Does the Court hear witnesses?

The Court does not, as a general rule, hear witnesses and take oral testimony, although it has done so in certain exceptional circumstances (as in the Milgaard Reference). A reference, like an appeal, normally proceeds on the basis of written and oral argument by counsel. Along with caselaw and the writings of legal scholars, factual written material such as parliamentary debates, reports, historical and socio-economic data are often filed in support of the argument.

Does the Supreme Court render a judgment? Is it binding?

The Court issues an advisory opinion in the form of a judgment.
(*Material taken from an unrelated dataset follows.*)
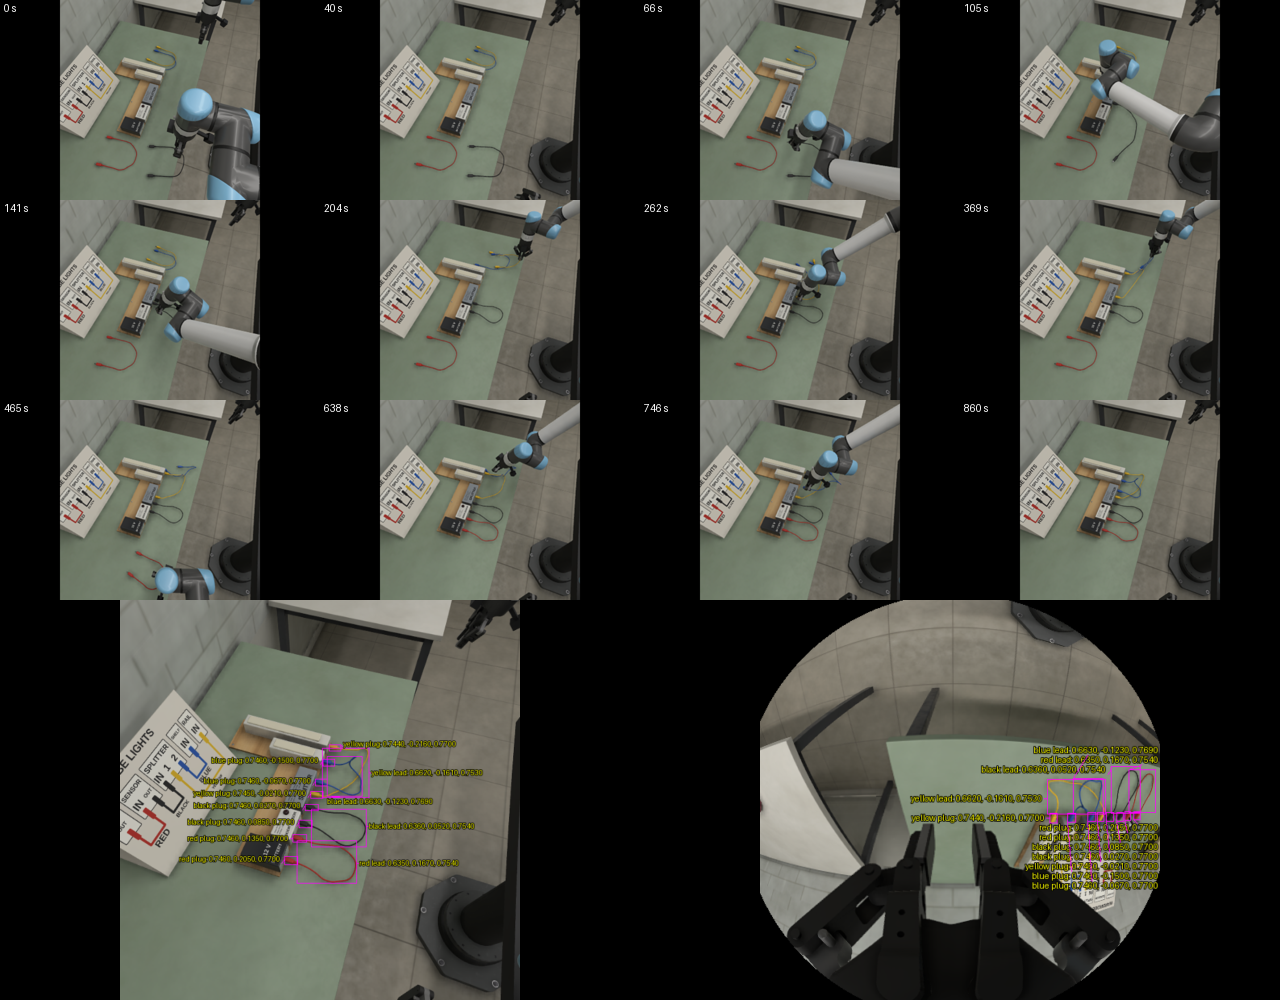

As a legal pronouncement from the highest court in the land, it has always been treated as binding.

How soon may a reference be heard?

This is, of course, a matter for the Court's discretion. Depending on the Court's scheduling and availability, the reference in this matter might be heard in mid-winter.

How long will it take before the Court renders its opinion?

Again, this is entirely within the discretion of the Court.

Do Quebec and the provinces have a right to intervene in the reference?

We fully expect that as a matter of practice the Supreme Court would require notice to be given to the Attorney General of Quebec and probably all provincial Attorneys General. Under the Rules of Practice of the Supreme Court, where a question on the constitutionality of a law of the legislature of a province is raised in a case on appeal, the constitutional question is stated by the Court and is served on the Attorneys General of all the provinces, who may then intervene in the case simply by filing a notice of intervention. In the case of a reference, subsection 53(5) of the Supreme Court Act provides that where the question relates to the constitutional validity of any Act passed by a provincial legislature, or in case, for any reason, the government of any province has any special interest in any such question, the Attorney General of the province shall be notified of the hearing in order that the Attorney General may be heard if he thinks fit. Furthermore, under subsection 53(6) of the Supreme Court Act, the Court has the express power to direct that any person or class of persons be notified of the hearing of a reference, and those persons are entitled to be heard.

Does anyone other than provincial governments have a right to intervene in the reference? What rights do interveners have?

As indicated above, the Court may direct that a person or class of persons be notified of the reference, and those persons are entitled to be heard. In addition, the Supreme Court Rules provide that any person interested in an appeal or a reference may, with leave of a judge of the Court, intervene therein upon such terms and conditions and with such rights and privileges as the judge may determine. An intervener has the right to file a written argument (a factum). Interveners do not have a right to make oral argument or to file a factum exceeding twenty pages unless the judge allowing the intervention so orders. (These limitations do not apply to Attorneys General who file a notice of intervention under the other provisions of the Rules.)

What happens if the Quebec government does not participate and make arguments before the Court?

We would hope that Quebec will choose to participate. In any event, under subsection 53(7) of the Supreme Court Act the Court could appoint a lawyer to argue the case with respect to any interest that is affected but is not represented by counsel. (This is sometimes referred to as an amicus curiae or "friend of the court" provision.) Again, this is a matter within the Court's discretion.

How many judges from Quebec sit on the Supreme Court?

Three of the nine judges are from Quebec, as required by the Supreme Court Act.

Does the reference to the Supreme Court suspend the proceedings in the cases related to Quebec secession that are currently before the Superior Court of Quebec, i.e., the Bertrand and Singh cases?

Not automatically, but it would not be unusual for the Superior Court to adjourn the hearing of those cases sine die until the Supreme Court renders its opinion.